8 Article XELIRI or FOLFIRI as salvage therapy in advanced pancreatic cancer. 2010

Cereda, Stefano / Reni, Michele / Rognone, Alessia / Ghidini, Michele / Belli, Carmen / Longoni, Simona / Fugazza, Clara / Brioschi, Matteo / Nicoletti, Roberto / Balzano, Gianpaolo / Passoni, Paolo / Villa, Eugenio. ·Department of Oncology, S Raffaele Scientific Institute, Milan, Italy. ·Anticancer Res · Pubmed #21115942.

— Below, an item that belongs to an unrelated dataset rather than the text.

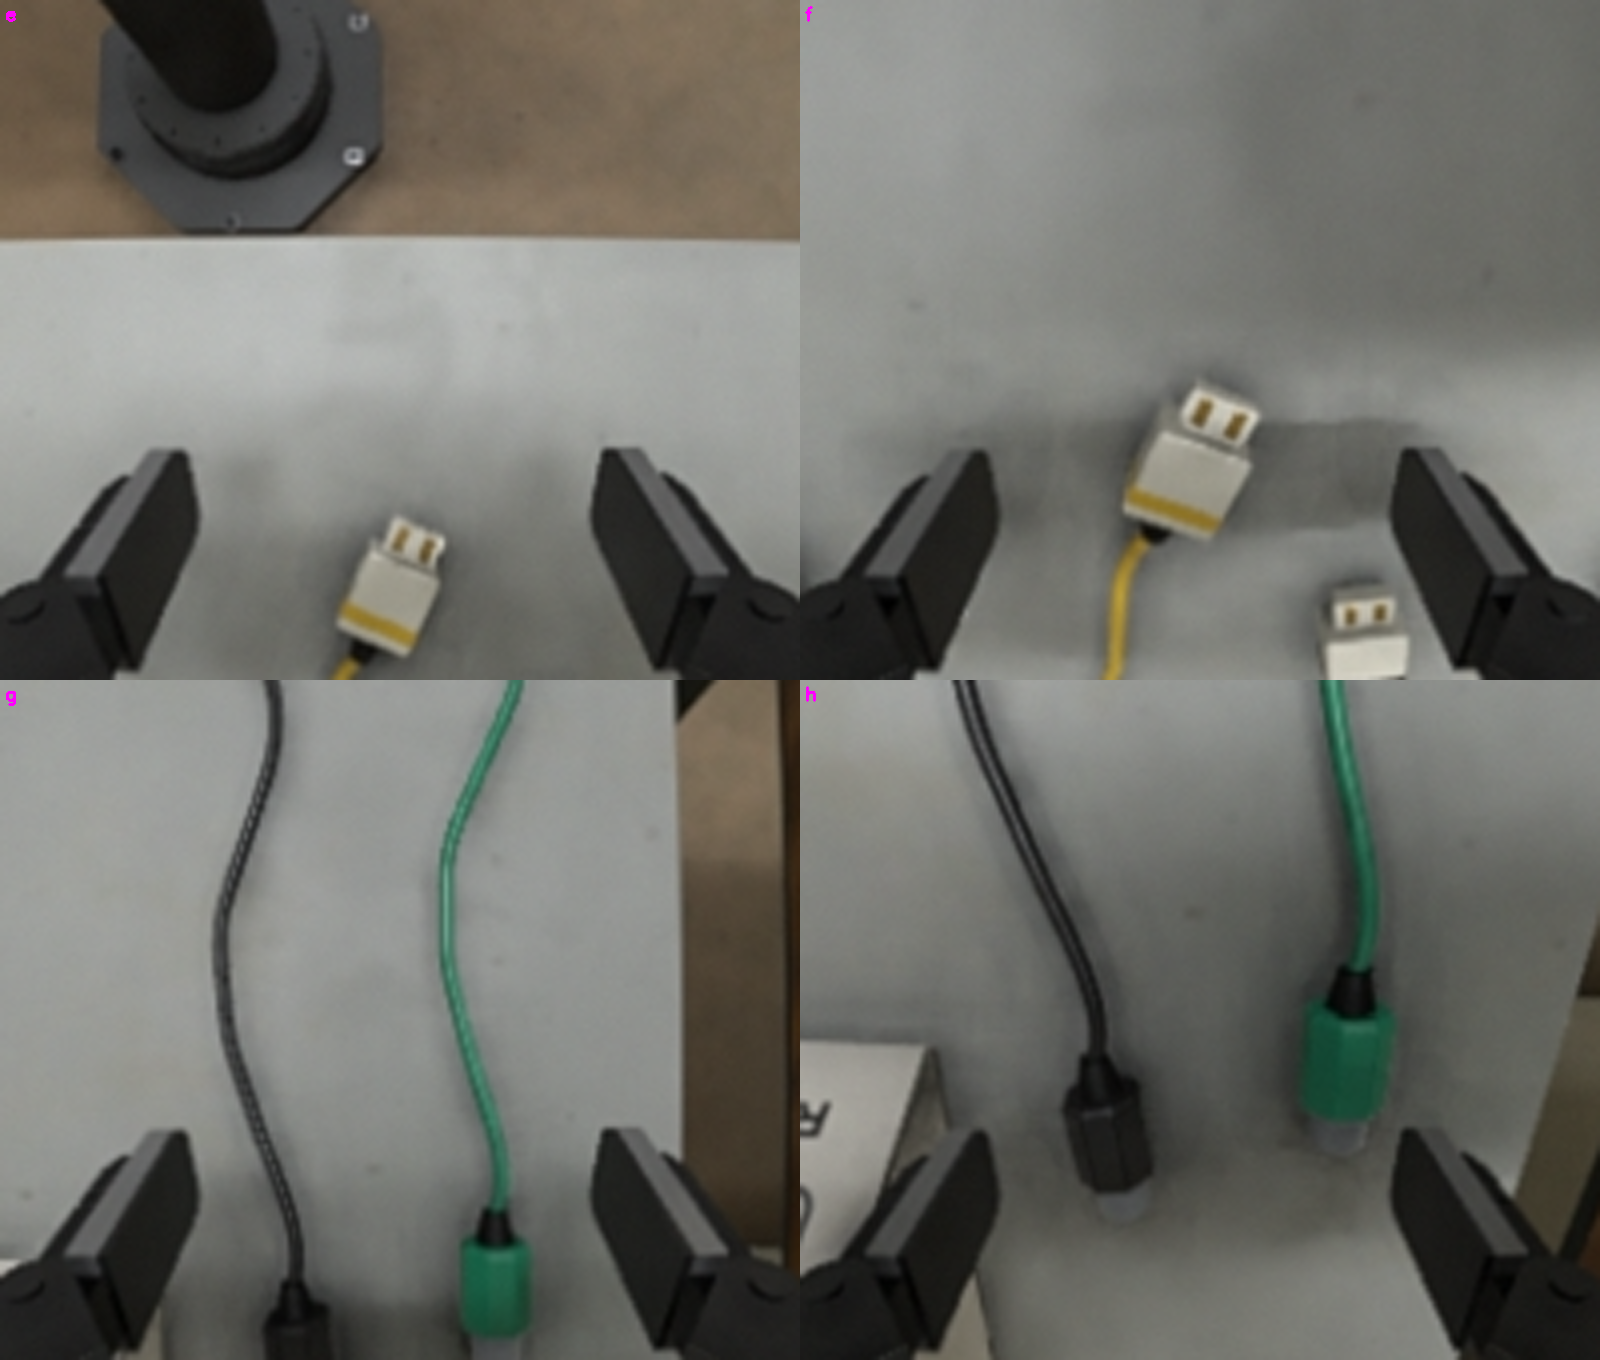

ABSTRACT: BACKGROUND: More than half of patients with pancreatic adenocarcinoma (PA) are candidates for further treatment when they experience upfront treatment failure. PATIENTS AND METHODS: Patients with gemcitabine-resistant PA, age <76 years and Karnofski performance status (KPS) >50 were treated with a XELIRI or FOLFIRI regimen until progressive disease or a maximum of six months. As this was an observational study, no statistical design was performed. RESULTS: Between July 2007 and December 2009, 34 patients (median age 60 years; median KPS 90) were treated with XELIRI (26) or FOLFIRI (8) regimen. Grade >2 toxicity consisted of neutropenia in 9% of patients, anemia and fatigue in 3% and hand-foot syndrome in 12%. Median progression-free survival was two months (range 1-4). Maximum response was stable disease in four patients (12%). Median survival was 4.2 (range 1-15) months. CONCLUSION: Fluoropyrimidine and irinotecan combination does not seem to have any role in the treatment of gemcitabine-resistant PA.